I need some input on wye start / delta run motor starting. I am a gearhead and V=IR is basically the extent of my electrical capability, so please bear with me.

First some background: I have a turning gear system consisting of an AC motor, driving into a worm gear speed reducer, and an overrunning clutch on the output shaft. When the unit is at rest the clutch is disengaged, and it requires approx. 5 revolutions of the AC motor to engage the clutch (i.e. it has to "twist" into engagement). During this 5 revolutions the motor is essentially unloaded (the only load it sees is its own inertia and the inertia of our worm gear reducer, which is negligible).

The problem: When the clutch engages after the 5 unloaded revolutions of the motor, the motor instantly sees the load of the driven equipment. So the motor goes from unloaded to fully loaded (Locked-rotor condition) in a split second. This rapid deceleration and instant onset of locked rotor torque output manifests as a large impact torque. There are components in the turning gear system that will yield/break due to the large impact torque. Note: we start the AC motor with an across-the-line motor starter, which the customer specs and provides.

We have tried using soft starters, but as soon as the soft starter sees that the motor is unloaded it basically shorts out and gives the motor full line voltage. So when our clutch engages, it's at full speed and full motor torque as though the soft starter wasn't there.

So now I'm considering a wye-delta starter. The motor is a 6-lead IEC motor (made by ABB), 4kW rated for Delta connection. As far as I can tell, if I use a wye-delya starter, the motor starts in Wye with reduced current/torque and stays in that mode until the timer times out, at which point it switches over to full across-the-line Delta mode. Looks like wye-delta starter is a "dummy" device in that it does not receive any feedback from the motor regarding loaded / unloaded condition.

So if I use the wye-delta starter, and keeping in mind that our motor is essentially unloaded and will get up to full speed very quickly, can I be confident that the motor will have reduced current / torque at the point of clutch engagement? Or does the motor react differently once it gets up to full speed (i.e. same problem we have with the soft starter)?

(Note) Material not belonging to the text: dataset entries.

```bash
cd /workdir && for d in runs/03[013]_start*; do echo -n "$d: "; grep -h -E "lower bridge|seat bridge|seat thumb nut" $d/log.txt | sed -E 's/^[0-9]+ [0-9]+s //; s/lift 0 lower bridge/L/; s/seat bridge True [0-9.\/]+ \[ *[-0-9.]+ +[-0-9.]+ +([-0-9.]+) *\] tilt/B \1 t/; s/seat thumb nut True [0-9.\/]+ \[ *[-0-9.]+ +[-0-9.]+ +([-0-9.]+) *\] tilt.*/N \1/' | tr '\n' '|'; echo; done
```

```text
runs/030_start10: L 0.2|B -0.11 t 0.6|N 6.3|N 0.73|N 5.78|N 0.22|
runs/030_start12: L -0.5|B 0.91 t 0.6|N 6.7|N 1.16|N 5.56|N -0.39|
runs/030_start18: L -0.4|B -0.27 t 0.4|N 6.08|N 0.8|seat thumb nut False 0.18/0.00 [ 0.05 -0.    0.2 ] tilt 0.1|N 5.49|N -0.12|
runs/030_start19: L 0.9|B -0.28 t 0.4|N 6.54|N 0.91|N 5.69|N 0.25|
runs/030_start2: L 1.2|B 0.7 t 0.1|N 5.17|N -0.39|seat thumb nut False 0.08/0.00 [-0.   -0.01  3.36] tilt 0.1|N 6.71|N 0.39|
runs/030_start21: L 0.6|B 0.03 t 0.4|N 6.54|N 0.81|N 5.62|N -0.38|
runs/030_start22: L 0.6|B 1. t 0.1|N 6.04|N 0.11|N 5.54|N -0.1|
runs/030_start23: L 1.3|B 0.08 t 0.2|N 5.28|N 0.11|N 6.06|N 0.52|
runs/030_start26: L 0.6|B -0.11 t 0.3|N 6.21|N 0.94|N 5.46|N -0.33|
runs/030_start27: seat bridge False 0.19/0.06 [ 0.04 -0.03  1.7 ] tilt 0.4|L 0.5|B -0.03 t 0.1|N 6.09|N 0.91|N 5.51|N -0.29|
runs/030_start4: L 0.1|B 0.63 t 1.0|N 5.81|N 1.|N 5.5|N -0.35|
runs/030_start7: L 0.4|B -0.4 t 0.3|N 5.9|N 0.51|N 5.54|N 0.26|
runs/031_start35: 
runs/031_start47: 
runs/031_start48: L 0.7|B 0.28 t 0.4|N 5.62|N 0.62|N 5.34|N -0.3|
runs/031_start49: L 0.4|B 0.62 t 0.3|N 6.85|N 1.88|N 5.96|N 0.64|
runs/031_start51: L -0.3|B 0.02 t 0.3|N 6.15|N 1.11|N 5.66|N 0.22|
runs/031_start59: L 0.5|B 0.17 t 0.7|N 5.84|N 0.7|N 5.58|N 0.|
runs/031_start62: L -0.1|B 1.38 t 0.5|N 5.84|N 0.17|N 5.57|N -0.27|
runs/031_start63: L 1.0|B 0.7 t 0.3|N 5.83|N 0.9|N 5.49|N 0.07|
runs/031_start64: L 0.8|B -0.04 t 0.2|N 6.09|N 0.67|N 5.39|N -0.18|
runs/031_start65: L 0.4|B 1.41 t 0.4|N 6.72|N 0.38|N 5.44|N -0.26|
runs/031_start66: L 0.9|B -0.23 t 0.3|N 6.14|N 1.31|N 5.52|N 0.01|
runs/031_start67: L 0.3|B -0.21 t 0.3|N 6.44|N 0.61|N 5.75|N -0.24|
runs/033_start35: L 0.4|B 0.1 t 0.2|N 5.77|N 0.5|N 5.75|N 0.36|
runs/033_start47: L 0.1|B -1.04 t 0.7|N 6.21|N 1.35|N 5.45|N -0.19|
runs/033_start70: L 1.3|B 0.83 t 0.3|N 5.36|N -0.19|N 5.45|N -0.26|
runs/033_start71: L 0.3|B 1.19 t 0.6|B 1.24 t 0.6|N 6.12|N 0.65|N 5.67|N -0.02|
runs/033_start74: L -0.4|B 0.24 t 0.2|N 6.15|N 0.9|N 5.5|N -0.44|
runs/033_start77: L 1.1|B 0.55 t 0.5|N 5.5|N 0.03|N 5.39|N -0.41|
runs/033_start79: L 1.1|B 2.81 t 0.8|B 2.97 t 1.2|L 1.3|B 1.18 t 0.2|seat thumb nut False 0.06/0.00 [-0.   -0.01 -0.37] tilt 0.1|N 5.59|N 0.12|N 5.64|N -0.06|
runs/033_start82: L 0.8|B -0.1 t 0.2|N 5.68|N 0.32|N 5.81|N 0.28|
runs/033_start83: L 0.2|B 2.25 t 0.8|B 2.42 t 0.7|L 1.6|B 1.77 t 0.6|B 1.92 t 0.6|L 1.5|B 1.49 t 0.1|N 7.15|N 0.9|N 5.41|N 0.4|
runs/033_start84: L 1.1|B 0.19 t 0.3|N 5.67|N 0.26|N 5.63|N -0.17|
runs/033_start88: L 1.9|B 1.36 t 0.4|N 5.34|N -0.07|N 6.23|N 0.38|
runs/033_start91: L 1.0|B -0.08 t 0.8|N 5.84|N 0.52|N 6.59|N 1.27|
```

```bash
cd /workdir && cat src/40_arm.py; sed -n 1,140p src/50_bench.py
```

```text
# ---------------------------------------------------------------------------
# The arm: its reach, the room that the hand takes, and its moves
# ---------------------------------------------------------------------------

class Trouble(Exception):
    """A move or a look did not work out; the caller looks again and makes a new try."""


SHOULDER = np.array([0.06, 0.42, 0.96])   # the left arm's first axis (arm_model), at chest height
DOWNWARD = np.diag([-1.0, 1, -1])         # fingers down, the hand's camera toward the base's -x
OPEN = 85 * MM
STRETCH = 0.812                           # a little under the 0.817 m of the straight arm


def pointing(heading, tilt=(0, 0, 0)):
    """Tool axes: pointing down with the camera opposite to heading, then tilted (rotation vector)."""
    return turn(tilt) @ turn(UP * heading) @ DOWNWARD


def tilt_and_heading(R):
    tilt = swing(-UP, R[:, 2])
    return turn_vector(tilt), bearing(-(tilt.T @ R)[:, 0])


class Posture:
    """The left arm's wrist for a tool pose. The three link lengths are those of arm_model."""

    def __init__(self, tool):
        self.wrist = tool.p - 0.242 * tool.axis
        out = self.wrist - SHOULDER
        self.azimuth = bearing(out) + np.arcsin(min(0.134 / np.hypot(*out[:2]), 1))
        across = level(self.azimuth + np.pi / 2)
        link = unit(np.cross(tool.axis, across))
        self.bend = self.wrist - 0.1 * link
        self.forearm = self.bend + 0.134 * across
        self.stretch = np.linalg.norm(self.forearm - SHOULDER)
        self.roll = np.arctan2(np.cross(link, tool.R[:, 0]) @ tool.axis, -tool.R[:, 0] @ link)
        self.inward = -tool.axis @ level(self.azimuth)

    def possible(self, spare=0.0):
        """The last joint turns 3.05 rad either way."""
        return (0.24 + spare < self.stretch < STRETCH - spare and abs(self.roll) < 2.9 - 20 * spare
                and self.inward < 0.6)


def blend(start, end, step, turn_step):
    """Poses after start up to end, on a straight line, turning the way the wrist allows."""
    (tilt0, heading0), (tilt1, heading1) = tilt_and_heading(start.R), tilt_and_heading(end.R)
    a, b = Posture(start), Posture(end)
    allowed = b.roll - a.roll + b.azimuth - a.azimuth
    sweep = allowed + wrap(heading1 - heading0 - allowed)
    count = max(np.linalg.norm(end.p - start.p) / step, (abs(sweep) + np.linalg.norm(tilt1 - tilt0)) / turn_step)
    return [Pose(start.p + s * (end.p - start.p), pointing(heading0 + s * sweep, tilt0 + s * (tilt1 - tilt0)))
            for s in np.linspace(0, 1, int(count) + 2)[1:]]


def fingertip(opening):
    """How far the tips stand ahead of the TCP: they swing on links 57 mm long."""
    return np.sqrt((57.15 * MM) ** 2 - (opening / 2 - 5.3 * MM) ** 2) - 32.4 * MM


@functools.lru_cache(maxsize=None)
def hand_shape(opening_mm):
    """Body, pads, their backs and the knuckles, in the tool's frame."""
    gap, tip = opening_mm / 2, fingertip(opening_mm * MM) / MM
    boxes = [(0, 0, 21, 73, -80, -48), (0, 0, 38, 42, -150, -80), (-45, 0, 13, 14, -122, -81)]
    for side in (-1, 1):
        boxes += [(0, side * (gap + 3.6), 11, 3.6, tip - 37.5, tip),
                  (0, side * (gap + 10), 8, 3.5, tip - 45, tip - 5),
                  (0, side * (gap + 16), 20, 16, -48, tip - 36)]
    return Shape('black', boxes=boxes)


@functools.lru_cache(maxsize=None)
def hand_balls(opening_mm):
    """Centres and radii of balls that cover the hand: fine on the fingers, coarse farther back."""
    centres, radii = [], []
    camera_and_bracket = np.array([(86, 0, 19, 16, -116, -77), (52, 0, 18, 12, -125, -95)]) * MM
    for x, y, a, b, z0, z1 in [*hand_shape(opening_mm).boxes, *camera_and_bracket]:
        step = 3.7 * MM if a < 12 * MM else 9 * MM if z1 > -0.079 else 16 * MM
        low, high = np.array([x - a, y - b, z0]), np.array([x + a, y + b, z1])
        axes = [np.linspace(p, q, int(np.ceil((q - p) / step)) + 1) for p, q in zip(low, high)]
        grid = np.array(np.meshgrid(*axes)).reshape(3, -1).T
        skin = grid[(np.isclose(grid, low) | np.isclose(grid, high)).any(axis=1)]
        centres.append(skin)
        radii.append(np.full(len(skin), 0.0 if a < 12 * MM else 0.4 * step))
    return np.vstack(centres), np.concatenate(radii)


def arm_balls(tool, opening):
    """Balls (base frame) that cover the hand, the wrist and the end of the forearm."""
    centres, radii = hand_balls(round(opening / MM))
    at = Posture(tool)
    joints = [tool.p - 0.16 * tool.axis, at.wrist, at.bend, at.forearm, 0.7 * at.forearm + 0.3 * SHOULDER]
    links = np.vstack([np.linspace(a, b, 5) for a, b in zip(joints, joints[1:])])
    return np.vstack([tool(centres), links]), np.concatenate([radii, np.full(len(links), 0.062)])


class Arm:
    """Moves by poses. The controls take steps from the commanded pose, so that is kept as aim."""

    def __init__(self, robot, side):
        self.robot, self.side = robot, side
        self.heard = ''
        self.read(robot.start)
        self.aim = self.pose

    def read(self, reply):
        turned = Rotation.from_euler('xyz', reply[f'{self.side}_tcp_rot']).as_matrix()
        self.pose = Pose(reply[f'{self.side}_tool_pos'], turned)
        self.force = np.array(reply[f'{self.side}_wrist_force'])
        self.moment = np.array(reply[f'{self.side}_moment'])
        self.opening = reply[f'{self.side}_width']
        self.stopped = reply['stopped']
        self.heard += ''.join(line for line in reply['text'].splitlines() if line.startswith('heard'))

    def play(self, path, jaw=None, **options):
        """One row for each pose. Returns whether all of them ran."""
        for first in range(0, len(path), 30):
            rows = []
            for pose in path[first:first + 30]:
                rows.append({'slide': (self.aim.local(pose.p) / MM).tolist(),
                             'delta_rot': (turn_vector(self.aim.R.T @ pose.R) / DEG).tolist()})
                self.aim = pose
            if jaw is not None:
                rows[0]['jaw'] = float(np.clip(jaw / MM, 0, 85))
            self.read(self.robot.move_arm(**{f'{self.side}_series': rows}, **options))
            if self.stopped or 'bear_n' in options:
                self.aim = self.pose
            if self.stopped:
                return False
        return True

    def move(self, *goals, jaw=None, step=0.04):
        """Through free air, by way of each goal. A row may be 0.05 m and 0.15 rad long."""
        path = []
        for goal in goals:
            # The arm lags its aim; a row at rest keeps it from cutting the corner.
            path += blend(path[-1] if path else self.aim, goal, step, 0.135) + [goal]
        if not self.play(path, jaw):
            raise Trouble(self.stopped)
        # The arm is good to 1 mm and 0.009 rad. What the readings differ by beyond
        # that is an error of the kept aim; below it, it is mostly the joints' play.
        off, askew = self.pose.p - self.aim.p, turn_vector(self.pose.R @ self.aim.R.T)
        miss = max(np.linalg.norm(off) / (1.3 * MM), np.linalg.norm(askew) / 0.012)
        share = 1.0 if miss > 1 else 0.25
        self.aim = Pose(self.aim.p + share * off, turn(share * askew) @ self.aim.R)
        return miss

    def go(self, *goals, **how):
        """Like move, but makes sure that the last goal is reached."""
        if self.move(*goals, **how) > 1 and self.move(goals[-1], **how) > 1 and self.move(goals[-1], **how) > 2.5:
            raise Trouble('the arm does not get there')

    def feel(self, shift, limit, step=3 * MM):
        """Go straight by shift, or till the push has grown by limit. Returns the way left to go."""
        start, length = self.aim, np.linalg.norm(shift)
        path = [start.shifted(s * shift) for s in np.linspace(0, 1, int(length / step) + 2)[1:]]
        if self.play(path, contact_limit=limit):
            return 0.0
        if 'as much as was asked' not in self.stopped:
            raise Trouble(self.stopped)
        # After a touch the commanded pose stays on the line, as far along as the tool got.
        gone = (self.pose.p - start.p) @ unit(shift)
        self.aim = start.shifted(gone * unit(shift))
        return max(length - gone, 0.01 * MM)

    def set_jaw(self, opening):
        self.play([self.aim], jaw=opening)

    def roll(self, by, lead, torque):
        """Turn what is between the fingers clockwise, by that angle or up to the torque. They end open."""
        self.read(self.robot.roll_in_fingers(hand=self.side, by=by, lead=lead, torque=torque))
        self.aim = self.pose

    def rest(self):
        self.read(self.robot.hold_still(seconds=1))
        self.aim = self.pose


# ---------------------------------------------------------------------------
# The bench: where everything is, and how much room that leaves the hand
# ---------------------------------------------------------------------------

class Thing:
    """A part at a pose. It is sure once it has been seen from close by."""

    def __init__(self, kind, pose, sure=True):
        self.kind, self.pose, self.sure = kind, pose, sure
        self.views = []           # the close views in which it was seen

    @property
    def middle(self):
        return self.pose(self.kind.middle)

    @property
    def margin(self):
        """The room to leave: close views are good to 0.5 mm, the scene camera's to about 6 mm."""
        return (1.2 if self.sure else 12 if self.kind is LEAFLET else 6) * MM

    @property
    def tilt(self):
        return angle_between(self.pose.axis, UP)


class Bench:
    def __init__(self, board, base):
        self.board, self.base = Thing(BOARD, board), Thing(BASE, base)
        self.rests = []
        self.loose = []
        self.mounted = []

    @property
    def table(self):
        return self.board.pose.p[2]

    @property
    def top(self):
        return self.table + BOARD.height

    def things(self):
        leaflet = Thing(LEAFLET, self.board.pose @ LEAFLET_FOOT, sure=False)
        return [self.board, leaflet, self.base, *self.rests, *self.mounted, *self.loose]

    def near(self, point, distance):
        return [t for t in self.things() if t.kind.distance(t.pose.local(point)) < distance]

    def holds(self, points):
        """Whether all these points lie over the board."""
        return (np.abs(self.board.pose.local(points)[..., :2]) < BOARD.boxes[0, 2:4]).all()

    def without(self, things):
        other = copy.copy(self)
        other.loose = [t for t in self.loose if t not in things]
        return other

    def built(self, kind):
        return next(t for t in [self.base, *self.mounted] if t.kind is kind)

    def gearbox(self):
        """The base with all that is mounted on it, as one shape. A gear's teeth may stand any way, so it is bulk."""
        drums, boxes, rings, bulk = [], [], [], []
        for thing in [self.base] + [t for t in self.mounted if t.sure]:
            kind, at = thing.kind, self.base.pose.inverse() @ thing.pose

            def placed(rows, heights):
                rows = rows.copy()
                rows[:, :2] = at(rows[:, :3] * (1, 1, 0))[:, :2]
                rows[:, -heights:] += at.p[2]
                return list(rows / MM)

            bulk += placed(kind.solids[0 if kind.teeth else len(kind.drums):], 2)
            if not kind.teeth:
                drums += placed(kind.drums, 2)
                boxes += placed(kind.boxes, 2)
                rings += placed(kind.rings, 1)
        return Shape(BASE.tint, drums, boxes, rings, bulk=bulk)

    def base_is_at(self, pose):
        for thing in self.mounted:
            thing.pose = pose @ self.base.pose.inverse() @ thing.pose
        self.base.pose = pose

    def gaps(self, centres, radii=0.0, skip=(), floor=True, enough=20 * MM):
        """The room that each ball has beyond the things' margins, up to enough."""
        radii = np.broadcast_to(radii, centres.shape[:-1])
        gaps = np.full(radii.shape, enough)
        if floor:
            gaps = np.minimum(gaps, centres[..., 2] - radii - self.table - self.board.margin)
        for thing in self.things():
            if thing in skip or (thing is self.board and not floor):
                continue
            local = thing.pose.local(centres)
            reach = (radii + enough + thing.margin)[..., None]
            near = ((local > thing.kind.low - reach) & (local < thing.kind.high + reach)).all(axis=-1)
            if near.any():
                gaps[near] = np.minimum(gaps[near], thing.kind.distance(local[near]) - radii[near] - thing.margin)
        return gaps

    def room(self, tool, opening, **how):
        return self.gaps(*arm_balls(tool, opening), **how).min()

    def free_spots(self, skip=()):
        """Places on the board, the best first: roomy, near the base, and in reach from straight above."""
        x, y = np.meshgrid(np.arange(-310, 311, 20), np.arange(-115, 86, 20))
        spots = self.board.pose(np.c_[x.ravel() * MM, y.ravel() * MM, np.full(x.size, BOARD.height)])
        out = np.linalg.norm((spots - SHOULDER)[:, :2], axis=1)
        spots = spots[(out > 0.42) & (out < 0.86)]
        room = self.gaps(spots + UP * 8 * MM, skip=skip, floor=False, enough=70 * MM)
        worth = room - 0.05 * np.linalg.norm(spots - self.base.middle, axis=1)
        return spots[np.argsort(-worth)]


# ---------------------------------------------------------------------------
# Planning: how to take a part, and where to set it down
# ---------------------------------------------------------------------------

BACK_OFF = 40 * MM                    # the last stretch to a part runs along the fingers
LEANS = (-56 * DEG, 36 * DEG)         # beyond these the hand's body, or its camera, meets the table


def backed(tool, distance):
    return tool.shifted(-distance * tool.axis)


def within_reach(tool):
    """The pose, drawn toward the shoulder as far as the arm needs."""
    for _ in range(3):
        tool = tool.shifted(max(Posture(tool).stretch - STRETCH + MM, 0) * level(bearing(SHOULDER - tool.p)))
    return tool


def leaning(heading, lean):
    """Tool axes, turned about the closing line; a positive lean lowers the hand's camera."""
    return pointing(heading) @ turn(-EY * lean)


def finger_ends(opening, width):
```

Any help will be appreciated!

 

[sry110]

One more thing: We know that the clutch will engage within ~1 second, so we would set the time delay for switching to Delta for 2 seconds.

 

[waross]

Search this site. This issue has been discussed at great length.
The solution is a VFD drive and a ramped start. I have solved similar problems with excessive backlash and impact damage to machines with the use of VFD drives. Fortunately the machine manufacturer recommended this to the customer as a retrofit and I just had to install the drives without all the customer hand holding, discussions and drama that such an installation often provides.

Bill
--------------------
"Why not the best?"
Jimmy Carter

 

[Compositepro]

It sounds like your over-running clutch is similar to what is used on automotive starter motors. With that type of clutch you will always have impact loads because the motor must start before the gears engage. I think you need to fix the clutch, not the motor. Will the clutch engage if the motor starts very slowly? An automotive type will not.

I won't speculate any further with the limited information you have supplied so far.

 

[waross]

That type of automotive starer used to have a large spring called a Bendix spring to absorb the shock, and you are speaking about Ford type starters. Many GM starters engage the drive gear before energizing the starter motor. The overrunning clutch is for after the motor starts so that the high RPMs won't cause centrifugal damage to the starter rotor.

Bill
--------------------
"Why not the best?"
Jimmy Carter

 

[jraef]

You are better off with a properly designed solid state soft starter system than the Wye-Delta. The Wye-Delta will just change the timing of when that shock will hit, and in fact will more likely subject your equipment to TWO shocks instead of one.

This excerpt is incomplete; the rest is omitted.